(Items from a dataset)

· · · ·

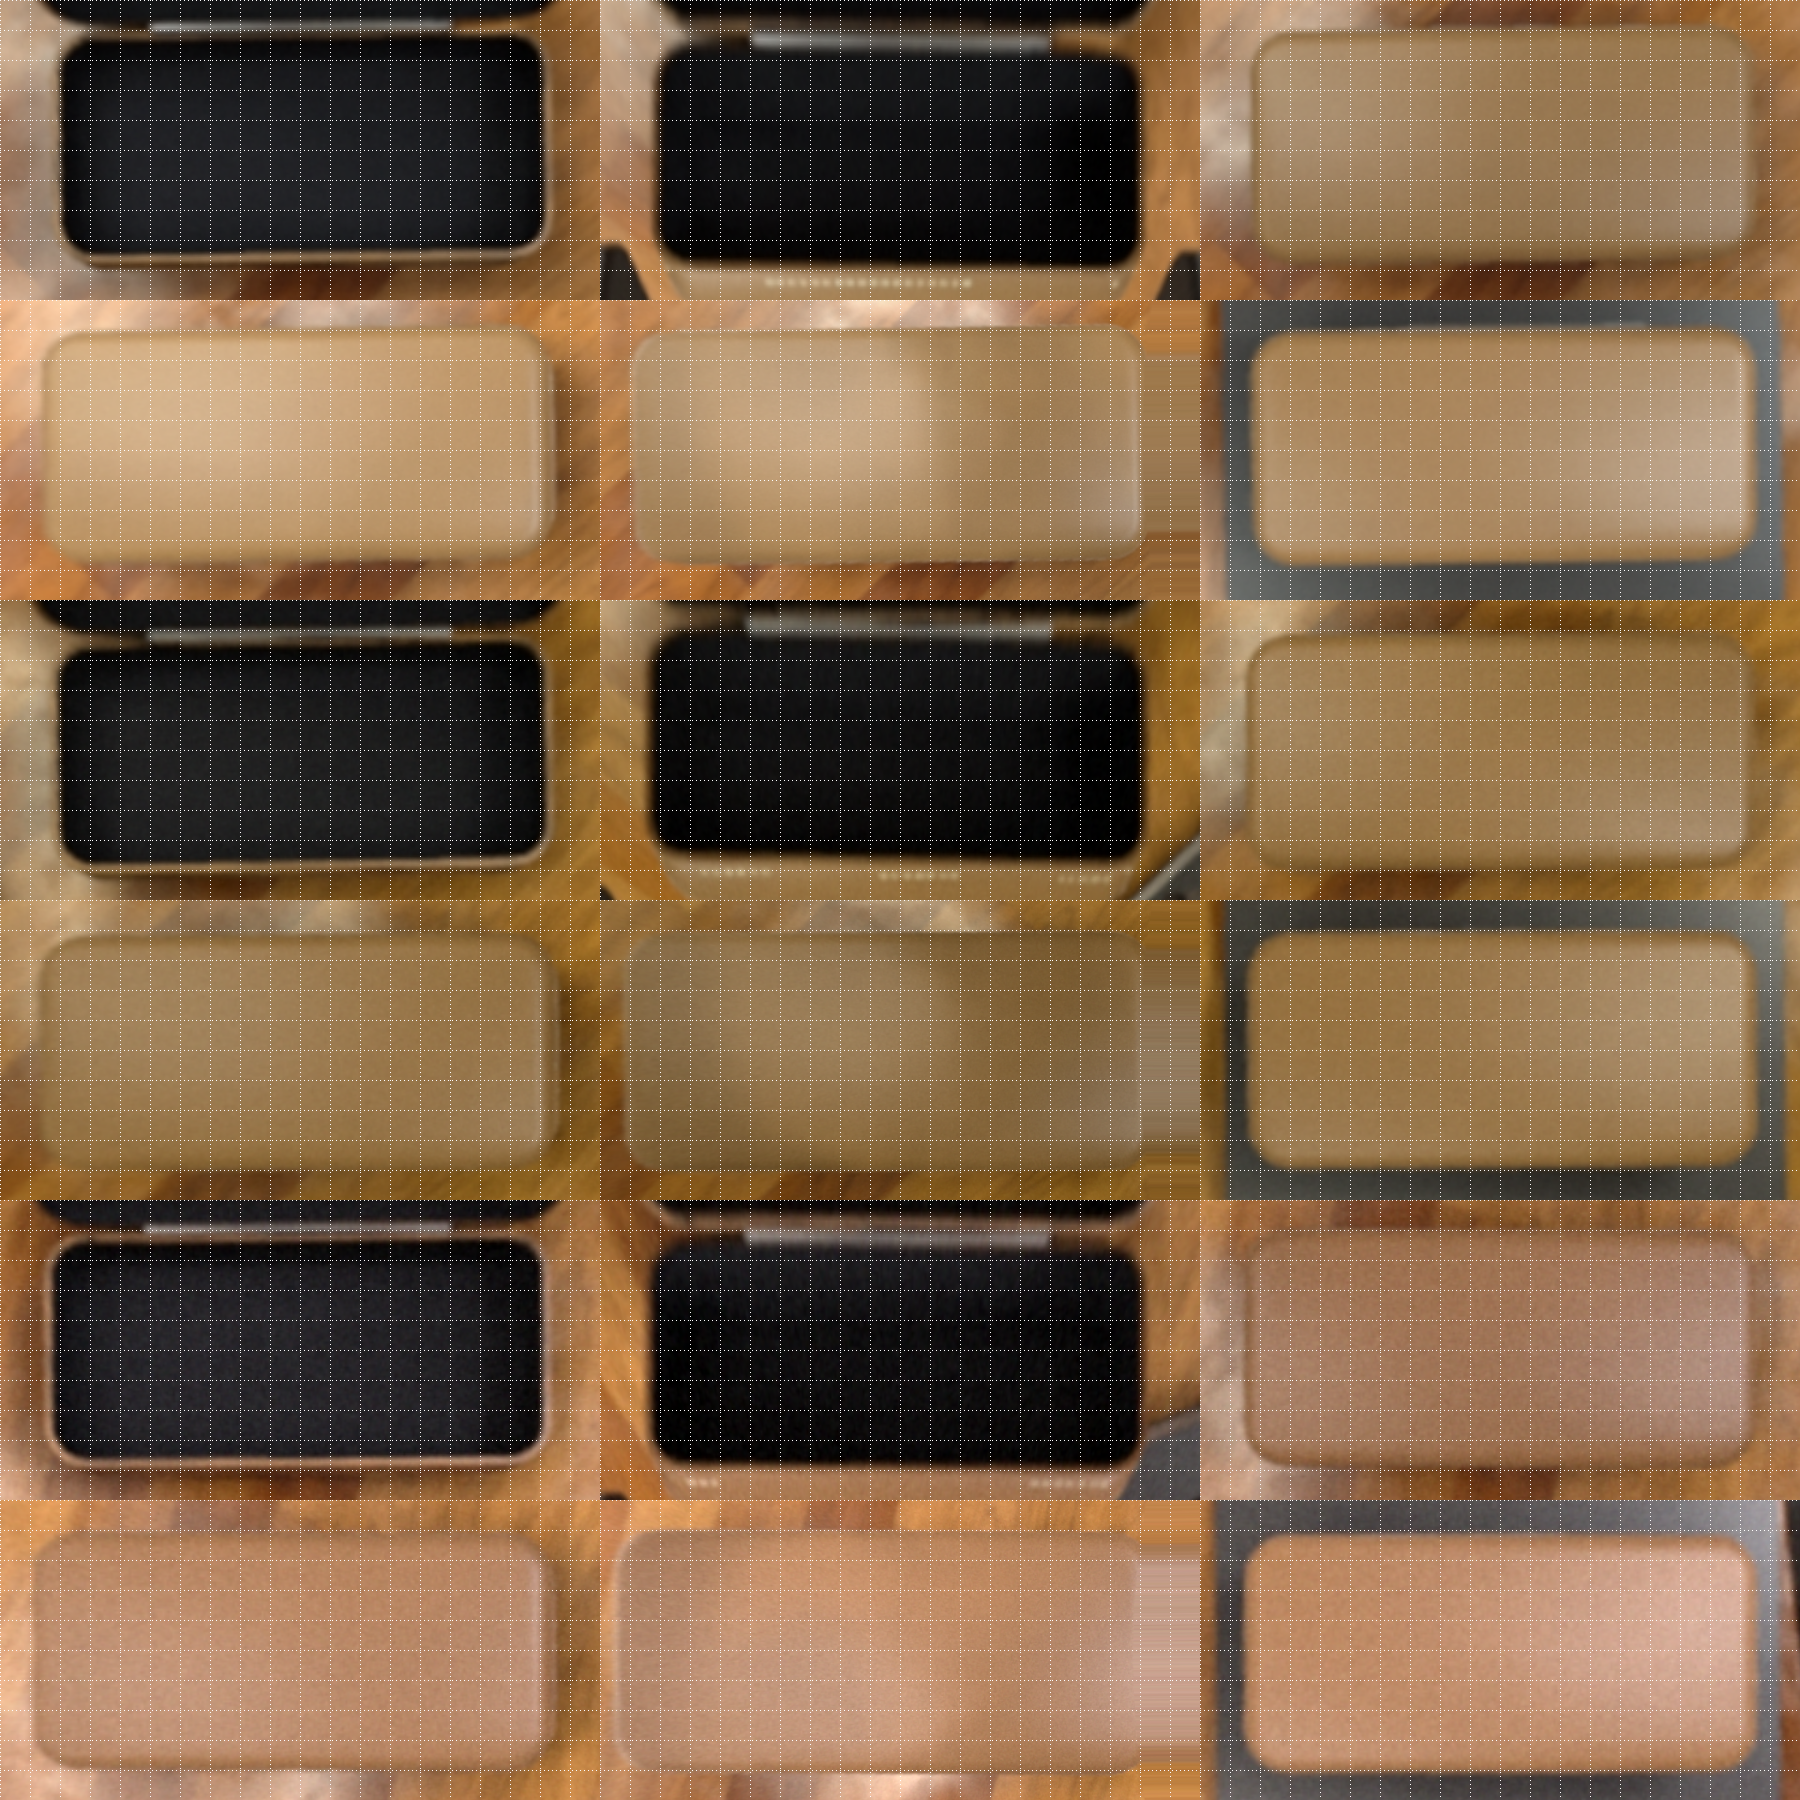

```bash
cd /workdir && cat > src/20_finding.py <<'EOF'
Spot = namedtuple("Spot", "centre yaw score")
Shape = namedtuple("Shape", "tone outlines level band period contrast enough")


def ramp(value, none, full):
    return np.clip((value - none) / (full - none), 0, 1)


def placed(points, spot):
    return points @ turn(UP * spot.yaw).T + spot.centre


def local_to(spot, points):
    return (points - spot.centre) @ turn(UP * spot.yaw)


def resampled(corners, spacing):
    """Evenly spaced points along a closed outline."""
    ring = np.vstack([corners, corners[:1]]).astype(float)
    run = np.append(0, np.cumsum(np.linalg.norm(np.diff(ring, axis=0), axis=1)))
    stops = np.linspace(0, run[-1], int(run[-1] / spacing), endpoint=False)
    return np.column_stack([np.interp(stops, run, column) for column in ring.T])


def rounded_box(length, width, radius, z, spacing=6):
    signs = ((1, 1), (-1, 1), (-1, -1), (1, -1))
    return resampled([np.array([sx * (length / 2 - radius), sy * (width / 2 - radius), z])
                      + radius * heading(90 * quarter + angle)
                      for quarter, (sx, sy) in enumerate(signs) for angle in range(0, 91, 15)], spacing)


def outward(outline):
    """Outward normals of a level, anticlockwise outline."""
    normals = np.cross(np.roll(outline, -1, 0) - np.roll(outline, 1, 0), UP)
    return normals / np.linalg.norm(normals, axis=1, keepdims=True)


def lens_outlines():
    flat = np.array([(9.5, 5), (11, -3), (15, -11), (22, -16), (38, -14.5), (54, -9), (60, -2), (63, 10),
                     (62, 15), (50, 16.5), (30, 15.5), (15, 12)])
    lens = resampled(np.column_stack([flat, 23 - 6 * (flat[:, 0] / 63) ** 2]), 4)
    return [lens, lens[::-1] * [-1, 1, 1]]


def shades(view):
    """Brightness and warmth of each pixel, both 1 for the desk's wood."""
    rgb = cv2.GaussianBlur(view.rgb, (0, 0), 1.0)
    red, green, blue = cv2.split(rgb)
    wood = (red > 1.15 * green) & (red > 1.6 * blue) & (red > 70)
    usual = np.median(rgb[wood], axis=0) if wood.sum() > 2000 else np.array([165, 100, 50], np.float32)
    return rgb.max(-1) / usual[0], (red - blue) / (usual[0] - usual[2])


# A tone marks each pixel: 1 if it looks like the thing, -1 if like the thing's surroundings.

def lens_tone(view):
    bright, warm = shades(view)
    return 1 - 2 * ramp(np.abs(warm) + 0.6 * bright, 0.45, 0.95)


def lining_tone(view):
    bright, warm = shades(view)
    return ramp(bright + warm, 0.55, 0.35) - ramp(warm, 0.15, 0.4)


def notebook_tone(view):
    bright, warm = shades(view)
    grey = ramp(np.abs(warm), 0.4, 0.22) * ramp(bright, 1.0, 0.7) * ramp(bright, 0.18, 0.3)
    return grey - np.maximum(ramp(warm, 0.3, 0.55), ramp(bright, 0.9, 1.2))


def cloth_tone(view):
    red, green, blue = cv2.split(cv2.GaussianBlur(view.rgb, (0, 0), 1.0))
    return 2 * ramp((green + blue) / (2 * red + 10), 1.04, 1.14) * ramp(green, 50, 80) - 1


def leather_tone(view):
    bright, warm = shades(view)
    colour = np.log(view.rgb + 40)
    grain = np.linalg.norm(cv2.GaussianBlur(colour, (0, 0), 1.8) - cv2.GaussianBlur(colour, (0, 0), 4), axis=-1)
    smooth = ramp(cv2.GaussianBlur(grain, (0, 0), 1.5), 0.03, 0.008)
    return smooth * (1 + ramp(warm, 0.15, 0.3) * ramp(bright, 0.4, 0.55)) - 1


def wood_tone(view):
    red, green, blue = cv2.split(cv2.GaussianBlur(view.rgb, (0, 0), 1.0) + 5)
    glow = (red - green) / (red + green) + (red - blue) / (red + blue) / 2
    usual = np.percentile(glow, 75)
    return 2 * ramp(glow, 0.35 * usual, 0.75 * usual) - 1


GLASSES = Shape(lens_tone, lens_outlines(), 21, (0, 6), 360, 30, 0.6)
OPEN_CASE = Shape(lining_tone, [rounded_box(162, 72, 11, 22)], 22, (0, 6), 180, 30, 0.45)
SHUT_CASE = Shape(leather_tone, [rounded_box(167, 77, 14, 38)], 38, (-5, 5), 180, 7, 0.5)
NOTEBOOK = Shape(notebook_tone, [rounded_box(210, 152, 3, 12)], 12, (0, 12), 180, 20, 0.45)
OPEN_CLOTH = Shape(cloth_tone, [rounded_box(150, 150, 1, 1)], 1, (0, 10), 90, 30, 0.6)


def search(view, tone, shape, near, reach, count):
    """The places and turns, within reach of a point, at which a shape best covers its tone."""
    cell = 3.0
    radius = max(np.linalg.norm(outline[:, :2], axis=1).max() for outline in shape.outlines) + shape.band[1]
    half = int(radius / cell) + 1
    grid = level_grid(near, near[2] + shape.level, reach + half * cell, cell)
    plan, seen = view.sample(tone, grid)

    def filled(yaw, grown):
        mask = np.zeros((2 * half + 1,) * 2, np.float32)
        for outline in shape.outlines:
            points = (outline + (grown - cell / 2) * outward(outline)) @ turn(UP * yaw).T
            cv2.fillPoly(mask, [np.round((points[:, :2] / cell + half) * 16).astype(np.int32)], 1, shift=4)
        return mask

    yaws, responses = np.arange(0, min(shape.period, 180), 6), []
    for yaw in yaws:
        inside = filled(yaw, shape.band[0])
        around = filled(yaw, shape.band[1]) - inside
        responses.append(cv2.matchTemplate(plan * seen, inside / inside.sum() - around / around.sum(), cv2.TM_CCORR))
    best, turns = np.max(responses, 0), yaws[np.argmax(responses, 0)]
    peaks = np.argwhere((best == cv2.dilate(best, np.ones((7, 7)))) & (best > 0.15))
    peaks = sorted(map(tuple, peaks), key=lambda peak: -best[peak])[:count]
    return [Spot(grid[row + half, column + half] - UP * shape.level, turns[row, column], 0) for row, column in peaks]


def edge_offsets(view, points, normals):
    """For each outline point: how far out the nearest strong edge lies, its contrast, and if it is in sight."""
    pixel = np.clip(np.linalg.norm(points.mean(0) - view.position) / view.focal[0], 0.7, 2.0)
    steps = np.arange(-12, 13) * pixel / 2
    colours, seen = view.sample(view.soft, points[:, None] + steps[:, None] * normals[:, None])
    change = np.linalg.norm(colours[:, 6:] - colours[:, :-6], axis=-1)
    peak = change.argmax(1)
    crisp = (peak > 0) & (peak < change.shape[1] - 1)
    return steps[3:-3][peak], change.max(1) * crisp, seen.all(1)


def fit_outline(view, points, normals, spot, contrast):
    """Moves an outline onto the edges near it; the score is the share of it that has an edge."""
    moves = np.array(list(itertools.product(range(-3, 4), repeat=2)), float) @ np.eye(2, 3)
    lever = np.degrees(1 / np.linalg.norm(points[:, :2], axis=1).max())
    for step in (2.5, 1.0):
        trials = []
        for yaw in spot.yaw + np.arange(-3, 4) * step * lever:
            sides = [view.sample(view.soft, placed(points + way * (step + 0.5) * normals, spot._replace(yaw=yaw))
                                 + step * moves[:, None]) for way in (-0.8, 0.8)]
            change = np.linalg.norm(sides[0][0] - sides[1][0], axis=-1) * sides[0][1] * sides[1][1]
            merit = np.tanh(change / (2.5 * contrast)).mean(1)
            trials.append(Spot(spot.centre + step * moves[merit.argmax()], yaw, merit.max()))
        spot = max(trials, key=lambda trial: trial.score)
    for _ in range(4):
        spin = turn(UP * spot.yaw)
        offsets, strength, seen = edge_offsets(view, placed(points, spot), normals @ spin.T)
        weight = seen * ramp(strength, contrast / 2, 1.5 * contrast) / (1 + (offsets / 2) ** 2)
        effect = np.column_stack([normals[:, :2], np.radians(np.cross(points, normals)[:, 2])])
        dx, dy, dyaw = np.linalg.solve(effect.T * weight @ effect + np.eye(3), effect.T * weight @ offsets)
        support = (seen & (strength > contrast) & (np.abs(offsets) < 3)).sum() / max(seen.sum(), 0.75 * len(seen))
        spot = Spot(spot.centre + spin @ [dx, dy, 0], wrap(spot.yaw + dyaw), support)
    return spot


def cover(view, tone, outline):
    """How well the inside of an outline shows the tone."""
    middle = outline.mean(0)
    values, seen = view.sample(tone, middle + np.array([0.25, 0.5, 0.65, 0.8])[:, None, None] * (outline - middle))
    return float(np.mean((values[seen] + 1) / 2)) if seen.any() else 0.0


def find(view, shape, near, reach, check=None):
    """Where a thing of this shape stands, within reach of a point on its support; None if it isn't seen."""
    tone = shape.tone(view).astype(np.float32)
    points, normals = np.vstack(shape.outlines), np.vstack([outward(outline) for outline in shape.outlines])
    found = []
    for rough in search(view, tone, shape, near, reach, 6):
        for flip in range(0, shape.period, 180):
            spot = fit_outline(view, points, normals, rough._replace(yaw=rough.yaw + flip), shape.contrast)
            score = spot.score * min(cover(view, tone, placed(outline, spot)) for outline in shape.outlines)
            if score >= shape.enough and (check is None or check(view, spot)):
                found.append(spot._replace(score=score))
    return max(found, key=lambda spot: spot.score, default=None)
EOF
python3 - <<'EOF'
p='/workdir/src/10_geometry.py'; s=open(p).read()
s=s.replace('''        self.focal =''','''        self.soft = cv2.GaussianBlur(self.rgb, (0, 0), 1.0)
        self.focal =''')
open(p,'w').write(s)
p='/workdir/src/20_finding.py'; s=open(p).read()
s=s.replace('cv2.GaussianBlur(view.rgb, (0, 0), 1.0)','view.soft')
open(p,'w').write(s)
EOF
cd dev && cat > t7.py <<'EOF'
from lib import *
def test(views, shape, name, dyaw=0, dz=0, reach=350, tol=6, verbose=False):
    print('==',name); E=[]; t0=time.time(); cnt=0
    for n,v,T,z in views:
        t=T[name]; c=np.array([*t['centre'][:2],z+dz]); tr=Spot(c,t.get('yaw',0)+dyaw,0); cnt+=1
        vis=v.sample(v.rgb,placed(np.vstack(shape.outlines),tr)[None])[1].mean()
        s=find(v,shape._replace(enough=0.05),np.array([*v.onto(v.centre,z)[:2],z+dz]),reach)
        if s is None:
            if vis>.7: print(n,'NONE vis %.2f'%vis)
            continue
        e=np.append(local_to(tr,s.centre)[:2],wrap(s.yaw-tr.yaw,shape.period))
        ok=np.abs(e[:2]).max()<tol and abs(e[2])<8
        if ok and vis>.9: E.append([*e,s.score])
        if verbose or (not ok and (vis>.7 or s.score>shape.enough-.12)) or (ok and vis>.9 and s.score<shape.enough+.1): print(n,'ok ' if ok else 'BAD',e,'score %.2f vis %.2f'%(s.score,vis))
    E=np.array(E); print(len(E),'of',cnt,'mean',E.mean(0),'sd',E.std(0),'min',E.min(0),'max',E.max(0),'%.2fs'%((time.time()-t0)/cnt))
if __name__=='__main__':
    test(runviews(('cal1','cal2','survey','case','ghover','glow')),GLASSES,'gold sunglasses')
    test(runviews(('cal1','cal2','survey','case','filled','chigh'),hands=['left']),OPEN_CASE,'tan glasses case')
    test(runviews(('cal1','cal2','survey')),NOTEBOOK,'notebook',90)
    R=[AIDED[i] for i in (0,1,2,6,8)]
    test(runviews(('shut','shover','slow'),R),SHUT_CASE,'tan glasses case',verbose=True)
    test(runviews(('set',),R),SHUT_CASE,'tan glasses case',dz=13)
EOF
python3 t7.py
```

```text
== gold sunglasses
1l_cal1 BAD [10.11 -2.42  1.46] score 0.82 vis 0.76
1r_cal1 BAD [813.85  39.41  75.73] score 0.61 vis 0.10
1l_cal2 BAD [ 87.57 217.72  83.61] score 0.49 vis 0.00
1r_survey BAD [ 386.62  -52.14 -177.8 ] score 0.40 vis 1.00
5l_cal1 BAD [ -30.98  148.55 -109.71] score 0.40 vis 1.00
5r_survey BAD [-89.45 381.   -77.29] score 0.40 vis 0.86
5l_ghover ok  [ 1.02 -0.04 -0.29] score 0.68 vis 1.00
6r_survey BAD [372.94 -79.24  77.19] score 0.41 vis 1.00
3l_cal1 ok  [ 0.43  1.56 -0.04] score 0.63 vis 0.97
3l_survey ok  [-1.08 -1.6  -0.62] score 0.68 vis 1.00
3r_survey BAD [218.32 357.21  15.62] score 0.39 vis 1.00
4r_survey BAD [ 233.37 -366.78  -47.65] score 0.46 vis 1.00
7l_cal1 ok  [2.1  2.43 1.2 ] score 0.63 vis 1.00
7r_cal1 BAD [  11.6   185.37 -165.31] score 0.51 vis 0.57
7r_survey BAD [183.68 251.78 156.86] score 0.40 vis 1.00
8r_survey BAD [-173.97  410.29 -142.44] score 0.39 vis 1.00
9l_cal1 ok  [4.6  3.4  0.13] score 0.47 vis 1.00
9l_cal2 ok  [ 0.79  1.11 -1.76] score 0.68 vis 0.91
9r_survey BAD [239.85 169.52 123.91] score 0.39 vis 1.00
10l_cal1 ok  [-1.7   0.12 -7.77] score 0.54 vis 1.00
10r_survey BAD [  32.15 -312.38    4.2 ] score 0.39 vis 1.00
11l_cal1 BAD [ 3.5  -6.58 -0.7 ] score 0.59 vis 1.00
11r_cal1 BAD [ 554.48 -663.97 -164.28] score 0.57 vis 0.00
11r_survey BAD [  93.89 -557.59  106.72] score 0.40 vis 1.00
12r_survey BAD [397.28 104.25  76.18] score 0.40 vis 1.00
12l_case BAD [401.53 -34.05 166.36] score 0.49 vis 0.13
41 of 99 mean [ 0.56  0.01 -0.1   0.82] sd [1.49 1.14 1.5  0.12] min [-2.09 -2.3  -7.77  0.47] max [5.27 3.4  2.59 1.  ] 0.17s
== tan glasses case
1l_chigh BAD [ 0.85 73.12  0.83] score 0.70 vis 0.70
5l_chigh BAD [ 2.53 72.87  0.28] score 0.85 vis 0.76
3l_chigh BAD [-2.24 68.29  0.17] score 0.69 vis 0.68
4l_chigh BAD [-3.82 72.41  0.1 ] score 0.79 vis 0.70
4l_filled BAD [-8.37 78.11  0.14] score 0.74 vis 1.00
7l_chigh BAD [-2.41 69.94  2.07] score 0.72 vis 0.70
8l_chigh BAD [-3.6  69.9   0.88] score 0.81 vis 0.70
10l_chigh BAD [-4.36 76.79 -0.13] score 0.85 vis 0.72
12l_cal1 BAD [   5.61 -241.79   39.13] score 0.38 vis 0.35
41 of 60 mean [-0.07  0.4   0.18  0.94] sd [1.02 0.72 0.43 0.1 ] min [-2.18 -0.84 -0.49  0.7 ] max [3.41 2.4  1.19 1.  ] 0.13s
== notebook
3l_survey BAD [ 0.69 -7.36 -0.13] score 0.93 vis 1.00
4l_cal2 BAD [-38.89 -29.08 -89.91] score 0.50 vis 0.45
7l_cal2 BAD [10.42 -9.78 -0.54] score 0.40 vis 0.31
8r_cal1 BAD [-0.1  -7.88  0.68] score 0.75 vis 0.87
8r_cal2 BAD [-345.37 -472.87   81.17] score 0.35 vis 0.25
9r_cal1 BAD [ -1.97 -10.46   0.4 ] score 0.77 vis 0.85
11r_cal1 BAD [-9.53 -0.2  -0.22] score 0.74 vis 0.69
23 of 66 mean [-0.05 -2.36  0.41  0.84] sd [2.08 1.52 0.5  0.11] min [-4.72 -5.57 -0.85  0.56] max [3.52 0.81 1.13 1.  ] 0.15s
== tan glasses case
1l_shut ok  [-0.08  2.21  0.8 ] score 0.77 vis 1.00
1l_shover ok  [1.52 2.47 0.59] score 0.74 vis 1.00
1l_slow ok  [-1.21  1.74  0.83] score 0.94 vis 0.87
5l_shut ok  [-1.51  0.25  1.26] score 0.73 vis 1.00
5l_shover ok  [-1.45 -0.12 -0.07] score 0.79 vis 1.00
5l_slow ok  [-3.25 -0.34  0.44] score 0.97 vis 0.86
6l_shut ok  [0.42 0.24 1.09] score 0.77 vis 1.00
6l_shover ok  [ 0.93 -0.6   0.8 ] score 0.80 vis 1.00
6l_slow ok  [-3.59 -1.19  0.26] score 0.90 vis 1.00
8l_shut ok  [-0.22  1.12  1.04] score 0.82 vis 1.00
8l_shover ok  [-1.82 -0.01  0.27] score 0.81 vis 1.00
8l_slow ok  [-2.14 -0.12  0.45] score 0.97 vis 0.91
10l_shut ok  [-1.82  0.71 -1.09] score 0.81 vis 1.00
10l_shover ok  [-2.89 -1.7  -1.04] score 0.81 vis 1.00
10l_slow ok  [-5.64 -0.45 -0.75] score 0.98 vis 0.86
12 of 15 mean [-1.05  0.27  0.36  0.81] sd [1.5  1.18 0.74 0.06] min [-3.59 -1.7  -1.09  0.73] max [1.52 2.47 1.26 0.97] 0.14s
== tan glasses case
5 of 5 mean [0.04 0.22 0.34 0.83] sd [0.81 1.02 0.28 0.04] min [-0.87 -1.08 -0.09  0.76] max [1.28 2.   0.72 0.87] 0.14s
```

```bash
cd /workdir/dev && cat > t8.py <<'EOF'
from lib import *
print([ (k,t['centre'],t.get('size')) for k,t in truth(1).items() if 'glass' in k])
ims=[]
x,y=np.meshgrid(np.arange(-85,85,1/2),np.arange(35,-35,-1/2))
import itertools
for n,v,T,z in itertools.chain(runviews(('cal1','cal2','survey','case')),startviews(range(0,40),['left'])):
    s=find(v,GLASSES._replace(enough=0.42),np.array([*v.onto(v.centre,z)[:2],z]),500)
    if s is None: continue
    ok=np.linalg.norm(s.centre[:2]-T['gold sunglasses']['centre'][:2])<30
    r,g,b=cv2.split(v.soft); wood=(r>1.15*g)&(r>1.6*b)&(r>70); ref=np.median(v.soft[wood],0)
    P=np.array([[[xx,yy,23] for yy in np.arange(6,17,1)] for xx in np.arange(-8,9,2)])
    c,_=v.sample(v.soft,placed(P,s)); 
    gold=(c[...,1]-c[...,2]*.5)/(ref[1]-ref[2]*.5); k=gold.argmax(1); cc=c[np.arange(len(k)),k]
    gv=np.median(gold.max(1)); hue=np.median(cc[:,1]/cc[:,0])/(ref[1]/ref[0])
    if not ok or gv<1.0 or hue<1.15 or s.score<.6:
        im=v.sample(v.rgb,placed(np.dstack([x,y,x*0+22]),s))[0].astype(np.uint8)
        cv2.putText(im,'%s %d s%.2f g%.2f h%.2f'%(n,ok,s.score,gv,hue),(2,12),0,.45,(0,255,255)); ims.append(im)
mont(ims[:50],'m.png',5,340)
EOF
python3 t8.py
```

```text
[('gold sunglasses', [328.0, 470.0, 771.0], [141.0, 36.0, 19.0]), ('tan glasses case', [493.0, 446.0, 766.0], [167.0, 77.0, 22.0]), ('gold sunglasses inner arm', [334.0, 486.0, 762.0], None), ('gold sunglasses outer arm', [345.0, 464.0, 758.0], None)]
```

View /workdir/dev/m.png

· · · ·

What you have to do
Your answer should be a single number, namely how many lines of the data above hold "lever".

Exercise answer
2